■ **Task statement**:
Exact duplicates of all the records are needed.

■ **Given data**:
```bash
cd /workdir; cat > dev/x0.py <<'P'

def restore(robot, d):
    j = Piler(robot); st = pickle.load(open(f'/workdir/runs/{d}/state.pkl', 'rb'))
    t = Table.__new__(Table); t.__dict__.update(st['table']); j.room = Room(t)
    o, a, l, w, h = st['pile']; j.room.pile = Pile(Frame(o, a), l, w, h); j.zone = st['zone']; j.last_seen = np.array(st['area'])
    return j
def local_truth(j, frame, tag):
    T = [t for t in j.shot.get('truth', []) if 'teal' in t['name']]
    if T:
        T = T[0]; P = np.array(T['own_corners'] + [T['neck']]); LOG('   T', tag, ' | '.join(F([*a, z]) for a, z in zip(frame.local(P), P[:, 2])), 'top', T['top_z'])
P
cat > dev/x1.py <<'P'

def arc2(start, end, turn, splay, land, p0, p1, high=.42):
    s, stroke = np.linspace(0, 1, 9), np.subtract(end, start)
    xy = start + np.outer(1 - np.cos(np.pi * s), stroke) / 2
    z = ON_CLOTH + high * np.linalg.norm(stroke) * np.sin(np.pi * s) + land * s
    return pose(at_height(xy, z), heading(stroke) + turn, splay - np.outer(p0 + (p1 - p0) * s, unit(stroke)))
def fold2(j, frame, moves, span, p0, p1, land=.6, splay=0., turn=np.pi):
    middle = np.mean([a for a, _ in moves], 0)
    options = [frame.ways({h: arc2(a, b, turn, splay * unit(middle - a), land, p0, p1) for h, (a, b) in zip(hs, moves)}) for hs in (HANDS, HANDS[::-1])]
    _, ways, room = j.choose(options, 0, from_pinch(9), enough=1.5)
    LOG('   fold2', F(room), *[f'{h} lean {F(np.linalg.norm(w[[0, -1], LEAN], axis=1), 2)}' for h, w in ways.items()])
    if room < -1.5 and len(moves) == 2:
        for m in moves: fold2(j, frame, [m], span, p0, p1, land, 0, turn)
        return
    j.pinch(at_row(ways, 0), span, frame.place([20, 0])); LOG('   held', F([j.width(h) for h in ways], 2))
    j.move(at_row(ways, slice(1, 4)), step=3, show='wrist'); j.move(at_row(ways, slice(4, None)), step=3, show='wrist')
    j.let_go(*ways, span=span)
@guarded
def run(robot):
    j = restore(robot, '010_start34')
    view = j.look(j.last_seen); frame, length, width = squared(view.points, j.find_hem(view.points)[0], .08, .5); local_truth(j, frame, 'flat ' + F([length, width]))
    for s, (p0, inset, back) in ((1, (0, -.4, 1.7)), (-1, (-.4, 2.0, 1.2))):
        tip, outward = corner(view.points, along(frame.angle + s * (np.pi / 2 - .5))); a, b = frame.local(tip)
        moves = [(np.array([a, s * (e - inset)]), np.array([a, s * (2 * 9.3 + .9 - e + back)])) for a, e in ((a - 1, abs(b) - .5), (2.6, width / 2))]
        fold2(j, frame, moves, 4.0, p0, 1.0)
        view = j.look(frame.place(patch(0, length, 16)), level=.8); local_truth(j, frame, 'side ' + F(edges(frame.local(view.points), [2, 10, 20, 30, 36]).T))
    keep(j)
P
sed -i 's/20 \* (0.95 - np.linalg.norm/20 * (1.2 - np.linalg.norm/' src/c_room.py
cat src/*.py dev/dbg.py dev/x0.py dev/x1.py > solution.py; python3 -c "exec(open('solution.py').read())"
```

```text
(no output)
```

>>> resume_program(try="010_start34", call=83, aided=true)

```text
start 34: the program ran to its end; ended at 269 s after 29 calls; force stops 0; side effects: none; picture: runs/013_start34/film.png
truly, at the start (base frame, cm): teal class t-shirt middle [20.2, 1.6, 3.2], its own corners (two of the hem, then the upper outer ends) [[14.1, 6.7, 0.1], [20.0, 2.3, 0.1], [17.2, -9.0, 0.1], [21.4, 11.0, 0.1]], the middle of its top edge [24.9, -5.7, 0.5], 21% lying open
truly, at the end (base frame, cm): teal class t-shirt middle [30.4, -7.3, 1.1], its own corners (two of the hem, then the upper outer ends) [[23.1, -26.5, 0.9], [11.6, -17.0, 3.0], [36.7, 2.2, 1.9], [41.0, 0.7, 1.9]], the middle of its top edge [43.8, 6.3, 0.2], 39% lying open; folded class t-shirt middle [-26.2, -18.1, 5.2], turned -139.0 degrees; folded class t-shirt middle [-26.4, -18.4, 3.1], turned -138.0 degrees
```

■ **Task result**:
```bash
cd /workdir; cat > dev/x0.py <<'P'

def restore(robot, d):
    j = Piler(robot); st = pickle.load(open(f'/workdir/runs/{d}/state.pkl', 'rb'))
    t = Table.__new__(Table); t.__dict__.update(st['table']); j.room = Room(t)
    o, a, l, w, h = st['pile']; j.room.pile = Pile(Frame(o, a), l, w, h); j.zone = st['zone']; j.last_seen = np.array(st['area'])
    return j
def local_truth(j, frame, tag):
    T = [t for t in j.shot.get('truth', []) if 'teal' in t['name']]
    if T:
        T = T[0]; P = np.array(T['own_corners'] + [T['neck']]); LOG('   T', tag, ' | '.join(F([*a, z]) for a, z in zip(frame.local(P), P[:, 2])), 'top', T['top_z'])
P
cat > dev/x1.py <<'P'

def arc2(start, end, turn, splay, land, p0, p1, high=.42):
    s, stroke = np.linspace(0, 1, 9), np.subtract(end, start)
    xy = start + np.outer(1 - np.cos(np.pi * s), stroke) / 2
    z = ON_CLOTH + high * np.linalg.norm(stroke) * np.sin(np.pi * s) + land * s
    return pose(at_height(xy, z), heading(stroke) + turn, splay - np.outer(p0 + (p1 - p0) * s, unit(stroke)))
def fold2(j, frame, moves, span, p0, p1, land=.6, splay=0., turn=np.pi):
    middle = np.mean([a for a, _ in moves], 0)
    options = [frame.ways({h: arc2(a, b, turn, splay * unit(middle - a), land, p0, p1) for h, (a, b) in zip(hs, moves)}) for hs in (HANDS, HANDS[::-1])]
    _, ways, room = j.choose(options, 0, from_pinch(9), enough=1.5)
    LOG('   fold2', F(room), *[f'{h} lean {F(np.linalg.norm(w[[0, -1], LEAN], axis=1), 2)}' for h, w in ways.items()])
    if room < -1.5 and len(moves) == 2:
        for m in moves: fold2(j, frame, [m], span, p0, p1, land, 0, turn)
        return
    j.pinch(at_row(ways, 0), span, frame.place([20, 0])); LOG('   held', F([j.width(h) for h in ways], 2))
    j.move(at_row(ways, slice(1, 4)), step=3, show='wrist'); j.move(at_row(ways, slice(4, None)), step=3, show='wrist')
    j.let_go(*ways, span=span)
@guarded
def run(robot):
    j = restore(robot, '010_start34')
    view = j.look(j.last_seen); frame, length, width = squared(view.points, j.find_hem(view.points)[0], .08, .5); local_truth(j, frame, 'flat ' + F([length, width]))
    for s, (p0, inset, back) in ((1, (0, -.4, 1.7)), (-1, (-.4, 2.0, 1.2))):
        tip, outward = corner(view.points, along(frame.angle + s * (np.pi / 2 - .5))); a, b = frame.local(tip)
        moves = [(np.array([a, s * (e - inset)]), np.array([a, s * (2 * 9.3 + .9 - e + back)])) for a, e in ((a - 1, abs(b) - .5), (2.6, width / 2))]
        fold2(j, frame, moves, 4.0, p0, 1.0)
        view = j.look(frame.place(patch(0, length, 16)), level=.8); local_truth(j, frame, 'side ' + F(edges(frame.local(view.points), [2, 10, 20, 30, 36]).T))
    keep(j)
P
sed -i 's/20 \* (0.95 - np.linalg.norm/20 * (1.2 - np.linalg.norm/' src/c_room.py
cat src/*.py dev/dbg.py dev/x0.py dev/x1.py > solution.py; python3 -c "exec(open('solution.py').read())"
```

```text
(no output)
```

>>> resume_program(try="010_start34", call=83, aided=true)

```text
start 34: the program ran to its end; ended at 269 s after 29 calls; force stops 0; side effects: none; picture: runs/013_start34/film.png
truly, at the start (base frame, cm): teal class t-shirt middle [20.2, 1.6, 3.2], its own corners (two of the hem, then the upper outer ends) [[14.1, 6.7, 0.1], [20.0, 2.3, 0.1], [17.2, -9.0, 0.1], [21.4, 11.0, 0.1]], the middle of its top edge [24.9, -5.7, 0.5], 21% lying open
truly, at the end (base frame, cm): teal class t-shirt middle [30.4, -7.3, 1.1], its own corners (two of the hem, then the upper outer ends) [[23.1, -26.5, 0.9], [11.6, -17.0, 3.0], [36.7, 2.2, 1.9], [41.0, 0.7, 1.9]], the middle of its top edge [43.8, 6.3, 0.2], 39% lying open; folded class t-shirt middle [-26.2, -18.1, 5.2], turned -139.0 degrees; folded class t-shirt middle [-26.4, -18.4, 3.1], turned -138.0 degrees
```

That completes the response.